Ketua Umum Muhammadiyah, Din Syamsuddin menyebutnya dengan dua Kriteria itu Muhammadiyah dapat mengetahui awal puasa 1.000 tahun lagi. Din pun juga menyayangkan pemerintah Indonesia masih menggelar penentuan Ramadan dengan menggelar Sidang Isbat.

Kondisi itu dikritik habis-habisan. Din menyanggap upaya pemerintah menggelar Sidang Isbat –musyawarah-- menentukan awal bulan Ramadan sebagai pemoborosan.

Sidangnya mahal pula sampai menyentuh angka Rp9 miliar. Pemerintah pun disarankan untuk tak perlu melakukan Sidang Isbat dan langsung umumkan saja penentuan awal Ramadan. Opsi itu supaya pemerintah bisa berhemat banyak dana dan penggunaannya bisa dialihkan ke sektor lain.

Kritik dari Din bersambut. Segenap rakyat Indonesia mengungkap baru tahu bahwa Sidang Isbat memakan dana yang besar. Sikap pro dan kontra pun tak terhindarkan. Banyak yang menganggap dana besar seharusnya dialihkan ke kegiatan lainnya di bulan Ramadan.

"Sekarang ini belum dua derajat ketinggian bulan nanti ketika matahari terbenam, seharusnya nyatakan saja. Karena tidak terpenuhi maka tidak perlu melakukan rapat isbat yang katanya itu mahal sekali anggarannya sampai Rp9 miliar, itu dana rakyat."

"Daripada menghabis-habiskan uang rakyat. Karena Muhammadiyah sudah yakin dengan keyakinan ilmiah tersebut," kata Din di Gedung PP Muhammadiyah Jakarta sebagaimana dikutip laman Merdeka.com, 8 Juli 2024.

Menag Surya pun angkat bicara pada 9 Juli 2024. Ia mengungkap Sidang Isbat menggunakan dana besar sampai menyentuh Rp9 miliar tak benar. Dana yang digunakan untuk Sidang Isbat hanya kurang dari Rp1 miliar.

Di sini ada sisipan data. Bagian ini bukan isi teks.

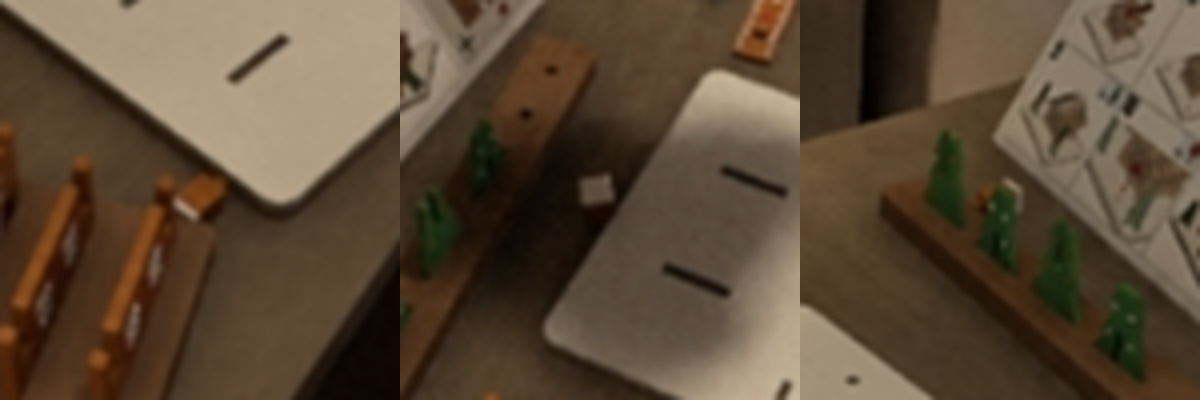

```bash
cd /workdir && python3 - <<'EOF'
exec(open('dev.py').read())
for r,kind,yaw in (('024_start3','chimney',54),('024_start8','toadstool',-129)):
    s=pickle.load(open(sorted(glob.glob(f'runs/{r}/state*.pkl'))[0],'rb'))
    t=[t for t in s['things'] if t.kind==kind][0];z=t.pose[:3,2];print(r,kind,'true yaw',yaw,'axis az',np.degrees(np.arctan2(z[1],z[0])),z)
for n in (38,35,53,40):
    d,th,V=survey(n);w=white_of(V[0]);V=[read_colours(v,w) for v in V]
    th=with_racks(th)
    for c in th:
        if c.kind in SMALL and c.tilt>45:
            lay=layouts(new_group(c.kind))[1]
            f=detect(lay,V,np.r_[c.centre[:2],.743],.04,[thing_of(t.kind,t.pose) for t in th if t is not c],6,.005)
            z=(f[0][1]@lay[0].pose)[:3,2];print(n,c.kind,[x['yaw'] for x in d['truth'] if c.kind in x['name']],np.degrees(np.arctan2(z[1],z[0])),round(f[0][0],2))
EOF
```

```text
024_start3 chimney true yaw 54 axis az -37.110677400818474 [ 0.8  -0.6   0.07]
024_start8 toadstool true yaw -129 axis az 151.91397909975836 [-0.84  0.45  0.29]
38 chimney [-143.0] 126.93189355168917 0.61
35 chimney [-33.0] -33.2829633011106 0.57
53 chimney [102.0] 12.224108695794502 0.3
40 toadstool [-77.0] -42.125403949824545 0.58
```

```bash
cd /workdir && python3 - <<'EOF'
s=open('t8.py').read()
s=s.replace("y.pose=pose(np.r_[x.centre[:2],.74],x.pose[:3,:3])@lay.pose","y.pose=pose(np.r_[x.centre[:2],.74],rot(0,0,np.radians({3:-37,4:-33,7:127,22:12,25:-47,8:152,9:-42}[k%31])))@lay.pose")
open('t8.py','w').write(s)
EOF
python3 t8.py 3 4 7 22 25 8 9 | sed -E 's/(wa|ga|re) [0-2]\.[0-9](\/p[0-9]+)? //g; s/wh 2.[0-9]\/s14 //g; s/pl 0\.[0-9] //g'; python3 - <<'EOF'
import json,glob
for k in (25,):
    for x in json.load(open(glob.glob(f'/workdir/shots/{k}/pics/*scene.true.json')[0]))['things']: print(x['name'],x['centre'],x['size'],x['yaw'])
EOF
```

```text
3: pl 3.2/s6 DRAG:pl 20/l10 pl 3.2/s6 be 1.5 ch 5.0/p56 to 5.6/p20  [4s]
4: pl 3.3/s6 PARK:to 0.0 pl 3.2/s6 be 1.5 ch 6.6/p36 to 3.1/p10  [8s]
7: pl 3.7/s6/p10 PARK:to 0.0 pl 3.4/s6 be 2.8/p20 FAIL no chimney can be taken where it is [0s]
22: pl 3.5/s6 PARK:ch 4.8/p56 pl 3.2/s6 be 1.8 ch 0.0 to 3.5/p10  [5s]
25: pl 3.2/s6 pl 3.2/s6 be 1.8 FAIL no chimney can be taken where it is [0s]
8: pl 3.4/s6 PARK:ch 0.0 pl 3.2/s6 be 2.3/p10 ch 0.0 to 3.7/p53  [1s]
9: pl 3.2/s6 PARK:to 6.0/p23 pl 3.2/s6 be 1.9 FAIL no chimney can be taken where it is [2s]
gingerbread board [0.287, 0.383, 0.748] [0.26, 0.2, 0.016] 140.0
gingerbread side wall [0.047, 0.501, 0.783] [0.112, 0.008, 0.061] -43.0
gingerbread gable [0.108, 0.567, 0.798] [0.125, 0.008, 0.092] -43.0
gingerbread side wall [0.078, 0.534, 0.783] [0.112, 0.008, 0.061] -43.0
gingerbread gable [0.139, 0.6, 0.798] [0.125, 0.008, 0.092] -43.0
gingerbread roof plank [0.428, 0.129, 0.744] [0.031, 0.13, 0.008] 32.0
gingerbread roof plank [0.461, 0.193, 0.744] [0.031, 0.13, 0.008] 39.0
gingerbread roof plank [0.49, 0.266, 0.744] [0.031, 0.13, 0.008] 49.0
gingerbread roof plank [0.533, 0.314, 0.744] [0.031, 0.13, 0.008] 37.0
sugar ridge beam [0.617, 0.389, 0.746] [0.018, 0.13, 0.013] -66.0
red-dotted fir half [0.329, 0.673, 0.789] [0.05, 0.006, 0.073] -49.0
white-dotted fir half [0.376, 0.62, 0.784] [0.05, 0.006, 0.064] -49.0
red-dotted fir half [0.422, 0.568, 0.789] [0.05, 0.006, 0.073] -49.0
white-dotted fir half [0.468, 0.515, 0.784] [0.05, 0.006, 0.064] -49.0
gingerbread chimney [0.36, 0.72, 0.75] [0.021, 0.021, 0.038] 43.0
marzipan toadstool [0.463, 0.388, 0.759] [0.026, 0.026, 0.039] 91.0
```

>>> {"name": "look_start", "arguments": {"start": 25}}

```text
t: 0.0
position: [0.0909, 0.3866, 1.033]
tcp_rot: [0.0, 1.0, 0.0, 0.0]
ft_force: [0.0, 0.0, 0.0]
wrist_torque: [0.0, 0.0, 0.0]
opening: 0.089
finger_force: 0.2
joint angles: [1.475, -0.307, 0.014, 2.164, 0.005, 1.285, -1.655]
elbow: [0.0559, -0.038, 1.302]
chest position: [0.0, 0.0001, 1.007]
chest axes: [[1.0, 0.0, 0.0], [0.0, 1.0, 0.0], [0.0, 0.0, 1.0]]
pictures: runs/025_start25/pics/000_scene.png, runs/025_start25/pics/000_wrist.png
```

Besar atau kecilnya dana dianggap Surya sebenarnya tak masalah. Sebab, penetapan awal Ramadan dianggap peristiwa besar yang ditunggu oleh segenap umat Muslim di seantero Nusantara. Surya meyakini upaya pemerintah menghadirkan Sidang Isbat selalu ditunggu-tunggu rakyat Indonesia.

Pemantauan hilal untuk menentukan awal Ramadan. (ANTARA FOTO/Maulana Surya)

Surya menganggap Kemenag perlu memutuskan awal Ramadan dengan forum. Kondisi itu karena jika Kemenag memutuskan sepihak dapat mendatangkan protes dari sana-sini.

"Biaya Rp9 miliar itu tidak benar. Kemarin biaya makan saja yang besar, enggak ada Rp1 miliar. "Dana Rp9 miliar dibanding kepentingannya itu kecil," kata Suryadharma, sebagaimana dikutip laman, Kompas.com, 9 Juli 2013.